The bank's second-quarter group net profit dropped to 275 million euros ($340 million), missing analysts' forecasts of 388 million as retail and investment banking revenues slumped and provisions for bad shipping loans spiked. It warned that second-half profits would be lower still.

"The greatest downside risk remains an uncertainty shock from an escalation of the sovereign debt crisis - i.e. the collapse of the monetary union," Commerzbank said in its quarterly report, adding it thought that risk was higher now than in autumn last year.

Against this background, Commerzbank expects the net profit in the second half of the year to be "significantly below" the net profit of the first six months, said Chief Financial Officer Stephan Engels, adding it was becoming tougher to pay a dividend for 2013. The bank has no plans to pay a dividend for 2012.

After pulling back from shipping finance, commercial real estate and public sector lending, Commerzbank now says it will overhaul its retail branch network as economic pressures mean clients are steering clear of higher margin services.

Germany's retail banking market is highly competitive and industry experts say that Commerzbank - which bought rival Dresdner bank in 2008 - still has not focused enough on costs cuts and could easily slash another 20 percent of staff.

Commerzbank said it would present a new strategy on Nov. 8. In the first half of the year it focused on fulfilling new capital rules, designed to help the financial sector weather the euro zone storm.

The bank, which received an 18 billion-euro bailout in the wake of the financial crisis and collapse of Lehman Brothers, has spent years restructuring as Greek debt writedowns and a slowing euro zone economy hurt its efforts to get back on its feet and build capital to meet new European rules.

The Frankfurt-based lender was found to have a 5.3 billion-euro capital shortfall by the European Banking Authority in late 2011, but on Thursday said it had exceeded the requirement by 2.8 billion euros.
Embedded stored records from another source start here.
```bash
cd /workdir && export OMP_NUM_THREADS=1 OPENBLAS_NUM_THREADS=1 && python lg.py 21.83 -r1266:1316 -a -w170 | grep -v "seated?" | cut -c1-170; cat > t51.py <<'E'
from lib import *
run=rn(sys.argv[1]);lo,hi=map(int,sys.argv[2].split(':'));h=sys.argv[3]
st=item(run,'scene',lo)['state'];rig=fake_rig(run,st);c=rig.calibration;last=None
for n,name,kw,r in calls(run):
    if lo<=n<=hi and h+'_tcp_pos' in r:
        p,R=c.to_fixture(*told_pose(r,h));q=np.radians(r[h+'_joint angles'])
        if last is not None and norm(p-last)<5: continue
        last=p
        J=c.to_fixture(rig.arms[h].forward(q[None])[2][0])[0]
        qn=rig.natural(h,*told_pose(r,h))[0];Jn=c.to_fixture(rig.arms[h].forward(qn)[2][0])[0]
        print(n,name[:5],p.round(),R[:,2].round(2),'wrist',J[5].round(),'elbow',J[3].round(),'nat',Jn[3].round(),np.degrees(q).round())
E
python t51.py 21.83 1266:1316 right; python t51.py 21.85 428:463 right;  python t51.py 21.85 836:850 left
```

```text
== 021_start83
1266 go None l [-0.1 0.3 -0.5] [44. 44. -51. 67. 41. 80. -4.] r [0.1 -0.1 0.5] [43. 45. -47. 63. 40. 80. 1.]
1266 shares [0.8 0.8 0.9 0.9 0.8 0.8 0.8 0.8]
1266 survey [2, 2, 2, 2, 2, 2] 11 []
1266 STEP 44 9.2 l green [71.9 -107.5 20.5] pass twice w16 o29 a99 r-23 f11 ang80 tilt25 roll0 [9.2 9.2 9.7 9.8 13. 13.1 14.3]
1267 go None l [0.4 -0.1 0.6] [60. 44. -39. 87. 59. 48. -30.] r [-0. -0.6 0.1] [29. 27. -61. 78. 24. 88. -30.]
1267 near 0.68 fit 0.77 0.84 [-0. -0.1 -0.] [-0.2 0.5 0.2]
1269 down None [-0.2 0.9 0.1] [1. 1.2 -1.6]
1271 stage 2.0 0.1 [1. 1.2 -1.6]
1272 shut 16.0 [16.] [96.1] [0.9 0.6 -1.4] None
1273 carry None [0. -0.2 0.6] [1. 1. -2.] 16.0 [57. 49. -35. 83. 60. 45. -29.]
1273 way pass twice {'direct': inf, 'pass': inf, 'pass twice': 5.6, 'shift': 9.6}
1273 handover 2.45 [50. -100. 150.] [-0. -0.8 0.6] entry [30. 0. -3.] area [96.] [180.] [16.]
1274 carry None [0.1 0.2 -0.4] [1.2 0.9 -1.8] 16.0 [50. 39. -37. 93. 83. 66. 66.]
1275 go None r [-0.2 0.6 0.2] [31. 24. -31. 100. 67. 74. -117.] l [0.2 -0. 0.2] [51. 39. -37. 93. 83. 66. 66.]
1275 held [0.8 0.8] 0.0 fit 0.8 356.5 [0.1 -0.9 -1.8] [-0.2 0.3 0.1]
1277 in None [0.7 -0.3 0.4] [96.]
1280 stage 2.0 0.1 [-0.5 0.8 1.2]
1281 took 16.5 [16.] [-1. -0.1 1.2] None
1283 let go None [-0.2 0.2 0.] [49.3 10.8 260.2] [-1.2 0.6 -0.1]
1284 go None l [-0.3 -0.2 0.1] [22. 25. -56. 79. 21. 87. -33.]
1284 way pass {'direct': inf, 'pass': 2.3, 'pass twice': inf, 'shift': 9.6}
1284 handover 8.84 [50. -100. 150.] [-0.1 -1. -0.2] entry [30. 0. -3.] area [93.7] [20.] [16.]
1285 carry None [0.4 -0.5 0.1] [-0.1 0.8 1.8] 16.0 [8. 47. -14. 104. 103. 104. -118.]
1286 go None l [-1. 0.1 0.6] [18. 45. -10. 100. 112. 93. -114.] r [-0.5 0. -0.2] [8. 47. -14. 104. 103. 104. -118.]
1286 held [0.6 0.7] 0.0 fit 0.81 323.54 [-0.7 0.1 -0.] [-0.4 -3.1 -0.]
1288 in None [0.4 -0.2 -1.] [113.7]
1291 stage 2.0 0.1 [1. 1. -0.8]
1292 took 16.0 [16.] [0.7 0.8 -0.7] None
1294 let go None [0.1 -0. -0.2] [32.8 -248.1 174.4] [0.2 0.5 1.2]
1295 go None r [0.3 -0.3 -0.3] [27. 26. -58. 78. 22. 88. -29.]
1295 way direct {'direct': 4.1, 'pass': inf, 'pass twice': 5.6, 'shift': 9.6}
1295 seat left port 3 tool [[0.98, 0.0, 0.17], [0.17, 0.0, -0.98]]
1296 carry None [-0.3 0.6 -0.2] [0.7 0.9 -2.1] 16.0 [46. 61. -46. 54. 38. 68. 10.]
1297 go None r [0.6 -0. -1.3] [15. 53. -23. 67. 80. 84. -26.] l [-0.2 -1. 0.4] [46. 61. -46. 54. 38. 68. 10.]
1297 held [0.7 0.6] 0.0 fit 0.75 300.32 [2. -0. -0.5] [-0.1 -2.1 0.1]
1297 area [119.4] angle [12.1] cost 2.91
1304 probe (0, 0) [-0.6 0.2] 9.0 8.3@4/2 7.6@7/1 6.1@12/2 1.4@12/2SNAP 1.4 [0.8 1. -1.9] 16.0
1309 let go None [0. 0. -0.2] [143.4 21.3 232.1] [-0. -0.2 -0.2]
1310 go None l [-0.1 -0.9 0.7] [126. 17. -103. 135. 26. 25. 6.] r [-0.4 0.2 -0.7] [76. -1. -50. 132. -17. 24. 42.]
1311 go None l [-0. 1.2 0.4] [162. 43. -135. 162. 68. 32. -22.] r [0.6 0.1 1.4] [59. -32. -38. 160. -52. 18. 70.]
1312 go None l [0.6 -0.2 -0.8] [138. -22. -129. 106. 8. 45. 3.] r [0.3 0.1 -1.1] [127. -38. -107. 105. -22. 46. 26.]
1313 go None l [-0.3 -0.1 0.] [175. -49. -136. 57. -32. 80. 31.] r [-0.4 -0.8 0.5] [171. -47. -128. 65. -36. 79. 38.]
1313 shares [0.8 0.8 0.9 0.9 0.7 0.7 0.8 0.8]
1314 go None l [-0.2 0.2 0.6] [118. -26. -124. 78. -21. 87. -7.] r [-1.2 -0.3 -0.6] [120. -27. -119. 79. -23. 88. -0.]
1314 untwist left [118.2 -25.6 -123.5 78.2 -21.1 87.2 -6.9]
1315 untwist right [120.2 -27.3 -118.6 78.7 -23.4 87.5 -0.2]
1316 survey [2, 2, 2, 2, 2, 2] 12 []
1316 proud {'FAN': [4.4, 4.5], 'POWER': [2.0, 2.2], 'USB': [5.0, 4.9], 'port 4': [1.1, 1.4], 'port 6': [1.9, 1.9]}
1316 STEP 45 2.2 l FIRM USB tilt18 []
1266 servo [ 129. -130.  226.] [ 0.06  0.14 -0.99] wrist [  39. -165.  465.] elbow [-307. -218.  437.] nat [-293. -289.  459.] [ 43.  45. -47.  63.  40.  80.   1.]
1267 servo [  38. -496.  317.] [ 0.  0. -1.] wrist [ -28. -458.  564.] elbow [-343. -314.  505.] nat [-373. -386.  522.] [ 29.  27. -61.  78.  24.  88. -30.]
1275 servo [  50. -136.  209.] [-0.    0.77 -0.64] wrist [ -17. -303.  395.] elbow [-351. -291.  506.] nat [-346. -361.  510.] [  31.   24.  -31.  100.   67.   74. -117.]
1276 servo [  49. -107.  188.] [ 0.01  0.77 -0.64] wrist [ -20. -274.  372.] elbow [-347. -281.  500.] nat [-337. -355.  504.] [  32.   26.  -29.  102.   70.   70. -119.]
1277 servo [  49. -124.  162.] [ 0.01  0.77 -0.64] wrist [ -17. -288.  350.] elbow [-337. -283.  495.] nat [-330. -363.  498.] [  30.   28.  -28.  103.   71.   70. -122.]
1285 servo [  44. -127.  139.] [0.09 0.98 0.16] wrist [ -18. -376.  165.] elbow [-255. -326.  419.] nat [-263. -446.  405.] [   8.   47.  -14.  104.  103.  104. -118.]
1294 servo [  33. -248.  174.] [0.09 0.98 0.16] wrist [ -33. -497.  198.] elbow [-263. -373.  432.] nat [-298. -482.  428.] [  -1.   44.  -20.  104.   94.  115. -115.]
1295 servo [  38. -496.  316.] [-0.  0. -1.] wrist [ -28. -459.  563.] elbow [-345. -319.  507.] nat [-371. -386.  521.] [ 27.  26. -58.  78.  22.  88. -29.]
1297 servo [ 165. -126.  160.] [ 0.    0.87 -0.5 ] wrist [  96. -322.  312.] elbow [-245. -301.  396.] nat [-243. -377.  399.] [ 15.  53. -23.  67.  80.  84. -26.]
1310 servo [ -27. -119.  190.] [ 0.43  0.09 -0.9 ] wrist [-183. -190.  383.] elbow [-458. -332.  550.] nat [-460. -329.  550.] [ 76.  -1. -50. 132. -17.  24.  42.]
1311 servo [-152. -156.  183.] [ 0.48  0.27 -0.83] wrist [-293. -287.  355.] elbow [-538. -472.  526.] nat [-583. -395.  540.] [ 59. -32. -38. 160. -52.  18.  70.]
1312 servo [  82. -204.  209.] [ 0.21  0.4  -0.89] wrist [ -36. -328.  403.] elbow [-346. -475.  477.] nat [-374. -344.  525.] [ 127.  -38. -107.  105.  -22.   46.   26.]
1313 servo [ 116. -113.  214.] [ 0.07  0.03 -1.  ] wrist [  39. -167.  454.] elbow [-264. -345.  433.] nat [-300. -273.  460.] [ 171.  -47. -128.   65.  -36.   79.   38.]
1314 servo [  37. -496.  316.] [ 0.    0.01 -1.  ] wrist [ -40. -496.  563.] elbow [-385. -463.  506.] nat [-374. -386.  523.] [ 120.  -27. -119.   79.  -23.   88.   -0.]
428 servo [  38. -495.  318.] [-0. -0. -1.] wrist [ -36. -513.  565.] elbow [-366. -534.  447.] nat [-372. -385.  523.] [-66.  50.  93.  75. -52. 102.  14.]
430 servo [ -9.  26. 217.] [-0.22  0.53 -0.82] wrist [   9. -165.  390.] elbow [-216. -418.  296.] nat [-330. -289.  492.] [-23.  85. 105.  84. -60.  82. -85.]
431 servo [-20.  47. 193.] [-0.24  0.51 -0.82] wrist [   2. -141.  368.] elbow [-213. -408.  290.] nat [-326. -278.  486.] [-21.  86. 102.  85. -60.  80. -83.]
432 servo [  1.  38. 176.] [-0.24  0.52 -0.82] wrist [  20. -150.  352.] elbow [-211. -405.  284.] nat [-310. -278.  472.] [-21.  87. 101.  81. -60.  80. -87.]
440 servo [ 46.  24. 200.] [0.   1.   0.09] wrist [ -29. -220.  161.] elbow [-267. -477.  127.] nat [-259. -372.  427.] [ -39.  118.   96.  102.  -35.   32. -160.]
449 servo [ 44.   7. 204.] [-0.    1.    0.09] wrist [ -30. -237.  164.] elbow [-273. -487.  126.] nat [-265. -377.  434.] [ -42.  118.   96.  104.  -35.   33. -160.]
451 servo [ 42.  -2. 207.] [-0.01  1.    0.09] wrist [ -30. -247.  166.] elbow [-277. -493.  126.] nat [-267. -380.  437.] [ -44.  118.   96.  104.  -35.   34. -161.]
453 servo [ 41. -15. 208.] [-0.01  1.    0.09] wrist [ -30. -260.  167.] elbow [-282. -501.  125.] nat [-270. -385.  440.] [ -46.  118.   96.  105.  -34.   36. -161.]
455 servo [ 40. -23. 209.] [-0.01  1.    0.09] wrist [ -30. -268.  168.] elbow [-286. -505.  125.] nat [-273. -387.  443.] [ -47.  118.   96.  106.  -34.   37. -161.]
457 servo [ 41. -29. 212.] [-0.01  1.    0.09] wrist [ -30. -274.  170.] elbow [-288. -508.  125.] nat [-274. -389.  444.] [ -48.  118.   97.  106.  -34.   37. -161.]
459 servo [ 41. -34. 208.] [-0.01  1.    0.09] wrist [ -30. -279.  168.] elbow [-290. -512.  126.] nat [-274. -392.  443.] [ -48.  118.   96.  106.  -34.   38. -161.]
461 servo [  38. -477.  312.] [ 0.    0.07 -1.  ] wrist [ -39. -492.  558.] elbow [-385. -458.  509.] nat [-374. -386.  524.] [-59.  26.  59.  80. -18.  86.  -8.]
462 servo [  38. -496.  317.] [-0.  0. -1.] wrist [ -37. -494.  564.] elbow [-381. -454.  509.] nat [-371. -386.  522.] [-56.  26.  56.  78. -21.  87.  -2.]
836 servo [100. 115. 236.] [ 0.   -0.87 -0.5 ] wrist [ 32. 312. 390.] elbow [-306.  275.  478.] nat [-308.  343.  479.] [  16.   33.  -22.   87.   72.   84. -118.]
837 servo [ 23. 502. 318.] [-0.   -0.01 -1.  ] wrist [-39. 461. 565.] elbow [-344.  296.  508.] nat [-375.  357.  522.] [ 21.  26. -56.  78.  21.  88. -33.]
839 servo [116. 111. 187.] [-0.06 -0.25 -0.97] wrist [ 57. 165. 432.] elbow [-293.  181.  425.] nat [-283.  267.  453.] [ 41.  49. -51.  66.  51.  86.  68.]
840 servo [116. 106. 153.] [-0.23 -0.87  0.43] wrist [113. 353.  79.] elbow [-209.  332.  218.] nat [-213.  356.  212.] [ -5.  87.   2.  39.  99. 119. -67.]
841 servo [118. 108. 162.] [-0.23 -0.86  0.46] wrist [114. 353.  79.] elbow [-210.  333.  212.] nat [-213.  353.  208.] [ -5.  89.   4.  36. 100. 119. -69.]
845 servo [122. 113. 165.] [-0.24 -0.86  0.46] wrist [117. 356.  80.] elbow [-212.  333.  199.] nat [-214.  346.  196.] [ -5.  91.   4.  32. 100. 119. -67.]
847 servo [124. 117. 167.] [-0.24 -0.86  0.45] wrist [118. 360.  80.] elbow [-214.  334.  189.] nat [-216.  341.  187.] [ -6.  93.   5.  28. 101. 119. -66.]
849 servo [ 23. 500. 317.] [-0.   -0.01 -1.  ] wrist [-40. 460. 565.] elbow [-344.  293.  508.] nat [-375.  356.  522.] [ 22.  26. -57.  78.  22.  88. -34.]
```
However, the process of reaching that level required the bank to slash 30 billion euros in risky assets from its balance sheet, drop its 2012 profit targets, postpone dividend payments and limit new business to clients in Germany and Poland

The euro zone debt crisis and weak economy have hit banks across Europe, with lenders including Deutsche Bank, Switzerland's UBS and Spain's BBVA as well as France' BNP and SocGen reporting dismal second-quarter earnings.

At the end of the second quarter Commerzbank's core tier one ratio, a measure of a bank's security relating to the amount of capital it holds, stood at a solid 12.2 percent, with capital levels exceeding standards set out by the European Banking Authority by 2.8 billion euros at the end of June.

Nomura banking analyst Omar Keenan said that Commerzbank was continuing to outperform on capital but would likely see its revenue remain under pressure given the current environment.

"Loan loss provisions show that while commercial real estate might have improved, shipping losses seem to have increased," he said.

Provisions for bad loans in its 17 billion euro shipping portfolio spiked and Commerzbank warned of more to come.

"We expect impairments (in ship financing) in 2012 that will exceed those of 2011," it said.

Commerzbank said it expects its cost base to rise in the second half of the year with its target for loan loss provisions of 1.7 billion euros becoming increasingly hard to achieve.

In its private customers unit, operating profit slumped 82 percent as cost cuts could not compensate for weaker revenues from low interest rates and as clients placed fewer securities trading orders.